Although it's a long shot to expect to find any video of the women who worked as [WW2 codebreakers at Bletchley Park](http://www.bletchleyparkresearch.co.uk/research-notes/women-codebreakers/) it was a long shot that there would be web video of talks by Anita Borg et al from 1997, so...
Also, activism and policy articles, and transcripts of speeches, with photo bylines:
- [Julia Reda](https://juliareda.eu/2015/04/european-culture-not-confined-to-national-borders/) (European Pirate and MEP)
- [Farida Shaheed](https://juliareda.eu/2015/05/intellectual-property-rights-are-not-human-rights/) (UN Special Rapporteur on Cultural Rights)
- [Nadia Kayyali](http://www.commondreams.org/author/nadia-kayyali) (Electronic Frontiers Foundation)
[TED Talks](https://www.ted.com/) and [TEDx Talks](https://www.youtube.com/user/TEDxTalks), [BigThink](http://www.bigthink.com/), the Chaos Computer Club has a [large library of video-recorded conference talks](https://media.ccc.de/), [BlackGirlsCode](http://www.blackgirlscode.com/), [RailsGirls](http://railsgirls.com/), [LinuxChix](http://www.linuxchix.org/), [Women Learning to Code](https://twitter.com/weLearnWeCode), [LibrePlanet 2016](https://libreplanet.org/2016/program/speakers.html), LibrePlanet 2017](https://libreplanet.org/2017/program/speakers.html), [BSides Las Vegas 2017](http://www.irongeek.com/i.php?page=videos/bsideslasvegas2014/mainlist). Also Girls Who Code and Girl Develop It.
At the [Procomuns conference](http://procomuns.net/en/) almost half of the featured speakers were women.
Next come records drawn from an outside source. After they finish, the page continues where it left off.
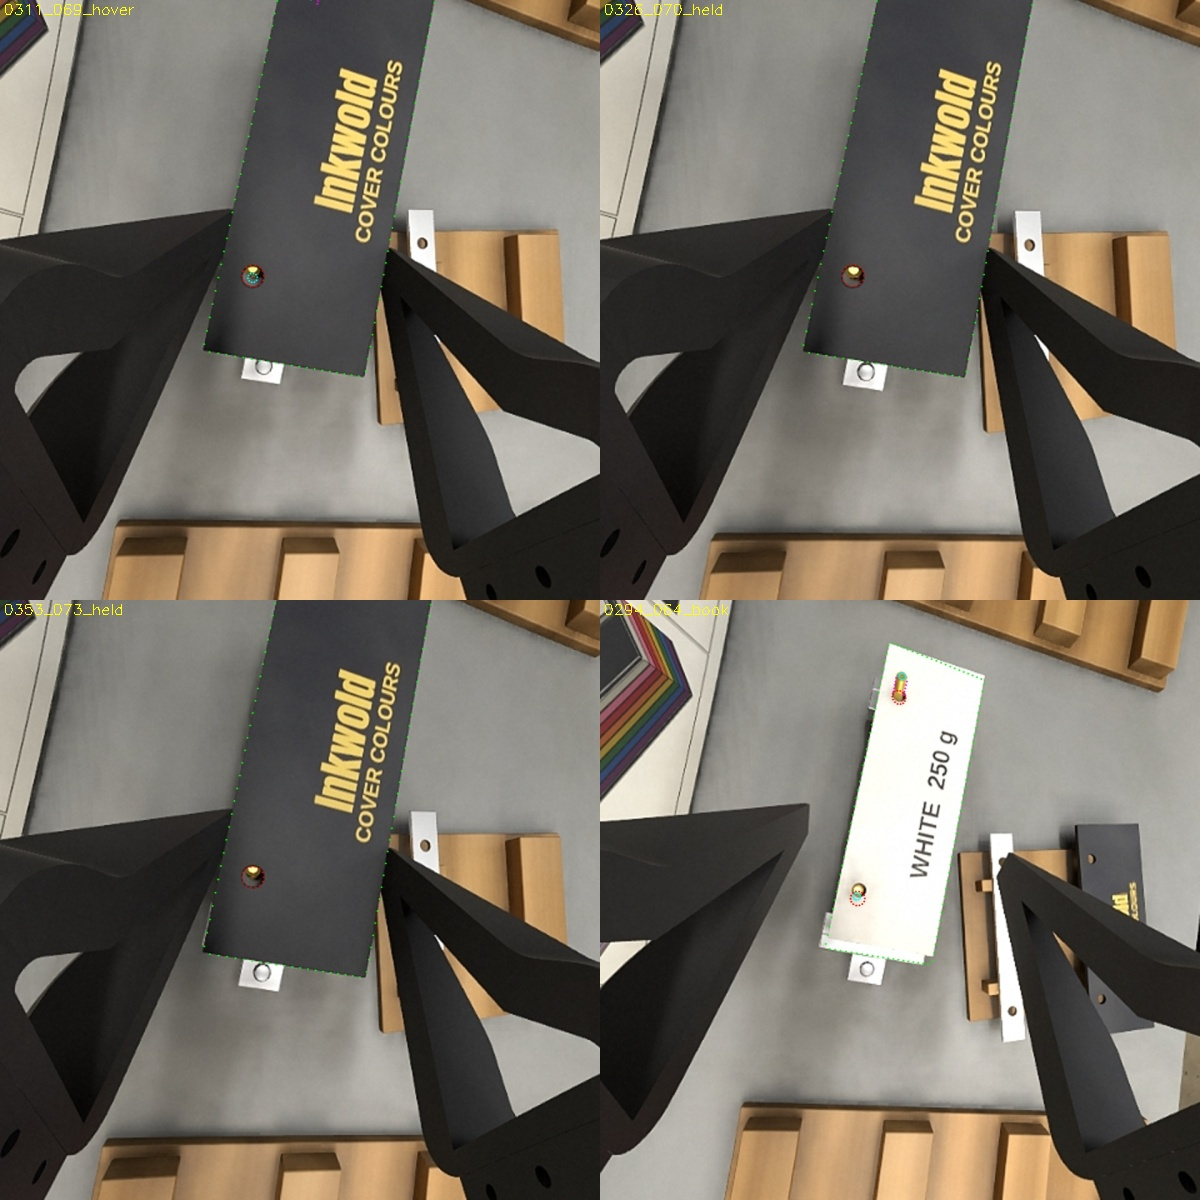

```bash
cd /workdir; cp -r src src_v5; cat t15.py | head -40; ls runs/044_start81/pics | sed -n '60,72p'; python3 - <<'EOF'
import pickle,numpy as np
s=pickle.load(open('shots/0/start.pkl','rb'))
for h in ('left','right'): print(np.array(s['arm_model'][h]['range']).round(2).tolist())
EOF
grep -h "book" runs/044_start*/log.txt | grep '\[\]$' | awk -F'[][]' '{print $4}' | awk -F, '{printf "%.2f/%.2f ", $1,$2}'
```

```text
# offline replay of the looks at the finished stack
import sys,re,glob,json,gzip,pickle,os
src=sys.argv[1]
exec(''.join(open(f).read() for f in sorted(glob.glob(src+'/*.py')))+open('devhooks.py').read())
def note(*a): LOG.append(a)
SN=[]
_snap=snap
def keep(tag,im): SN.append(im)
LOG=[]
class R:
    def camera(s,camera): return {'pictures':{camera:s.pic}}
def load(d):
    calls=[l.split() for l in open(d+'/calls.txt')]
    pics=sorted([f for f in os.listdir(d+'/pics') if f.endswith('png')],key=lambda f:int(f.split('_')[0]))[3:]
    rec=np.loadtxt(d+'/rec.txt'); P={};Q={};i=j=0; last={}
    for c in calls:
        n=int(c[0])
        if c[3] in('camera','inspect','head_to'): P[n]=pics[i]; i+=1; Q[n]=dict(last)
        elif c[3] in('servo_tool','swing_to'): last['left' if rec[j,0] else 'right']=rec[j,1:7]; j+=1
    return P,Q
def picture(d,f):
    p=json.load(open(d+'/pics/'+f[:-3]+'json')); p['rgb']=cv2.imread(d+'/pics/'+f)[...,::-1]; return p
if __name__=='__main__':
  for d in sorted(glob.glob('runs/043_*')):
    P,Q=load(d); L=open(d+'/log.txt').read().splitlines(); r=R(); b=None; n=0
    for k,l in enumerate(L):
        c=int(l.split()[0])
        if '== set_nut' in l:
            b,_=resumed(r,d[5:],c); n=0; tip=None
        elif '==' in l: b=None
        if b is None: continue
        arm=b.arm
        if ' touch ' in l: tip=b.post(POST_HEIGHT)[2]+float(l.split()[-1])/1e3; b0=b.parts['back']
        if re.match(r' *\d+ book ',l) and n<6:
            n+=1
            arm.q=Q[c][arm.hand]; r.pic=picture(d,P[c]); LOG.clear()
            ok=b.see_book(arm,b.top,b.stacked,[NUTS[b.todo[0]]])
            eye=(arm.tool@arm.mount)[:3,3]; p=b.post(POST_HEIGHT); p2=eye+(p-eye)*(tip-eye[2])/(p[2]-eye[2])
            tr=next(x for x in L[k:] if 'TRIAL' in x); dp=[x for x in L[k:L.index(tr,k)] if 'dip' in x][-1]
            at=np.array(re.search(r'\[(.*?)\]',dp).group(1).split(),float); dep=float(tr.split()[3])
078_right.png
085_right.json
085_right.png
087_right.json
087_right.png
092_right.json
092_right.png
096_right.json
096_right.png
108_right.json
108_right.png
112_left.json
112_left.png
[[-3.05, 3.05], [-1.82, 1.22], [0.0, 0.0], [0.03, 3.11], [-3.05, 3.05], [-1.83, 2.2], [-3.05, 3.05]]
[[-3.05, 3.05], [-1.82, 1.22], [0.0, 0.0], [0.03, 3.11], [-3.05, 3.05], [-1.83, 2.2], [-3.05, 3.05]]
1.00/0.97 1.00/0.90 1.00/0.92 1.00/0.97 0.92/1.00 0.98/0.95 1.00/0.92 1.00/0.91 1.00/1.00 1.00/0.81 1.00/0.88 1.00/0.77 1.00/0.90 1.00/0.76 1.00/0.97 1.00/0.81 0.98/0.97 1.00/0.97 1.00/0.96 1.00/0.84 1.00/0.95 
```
Last year's [Platform Cooperativism conference](https://archive.org/details/@platform_coop) in New York also had a high number of female speakers. 6 out of the 9 featured on the front page are women. [The Conference 2015](http://videos.theconference.se/tag/2015) in Malmö, Sweden, also features a large number of women speakers. [WebVisions](http://www.webvisionsevent.com/) is a web conference that happens in a number of cities around the US and Europe and there are a [number of women speaking](https://www.loomio.org/d/o1s9eQZH/comment/973432) this year. The [Challenge Power conference](http://www.webvisionsevent.com/) in Berlin, 11-12 March 2016, had a number of women speakers. The [Platform Cooperative 2016](https://livestream.com/internetsociety/platformcoop2016/) conference had a large number of women speaking. Just need to figure out how to get individual URLs for the videos.
The [Social Working Group](https://www.w3.org/wiki/Socialwg) at the WC3 has a number of women members, including Ann Bassetti, Wendy Seltzer, Jessica Tallon, and Amy Guy. I've already found a number of videos of Wendy Seltzer, but with a bit more searching the Ann, Jessica, and Amy may have talks online somewhere too.
Sunita Narain is an Indian environmentalist and political activist, director of the India-based Centre for Science and Environment, director of the Society for Environmental Communications and publisher of the fortnightly magazine, Down To Earth.
Jennifer Dumas is the VC Legal at free code development company Chef.io, can't find a video of her speaking yet.
Zoe Quinn and Brianna Wu were among the women targeted by GamerGaters. Any talks about?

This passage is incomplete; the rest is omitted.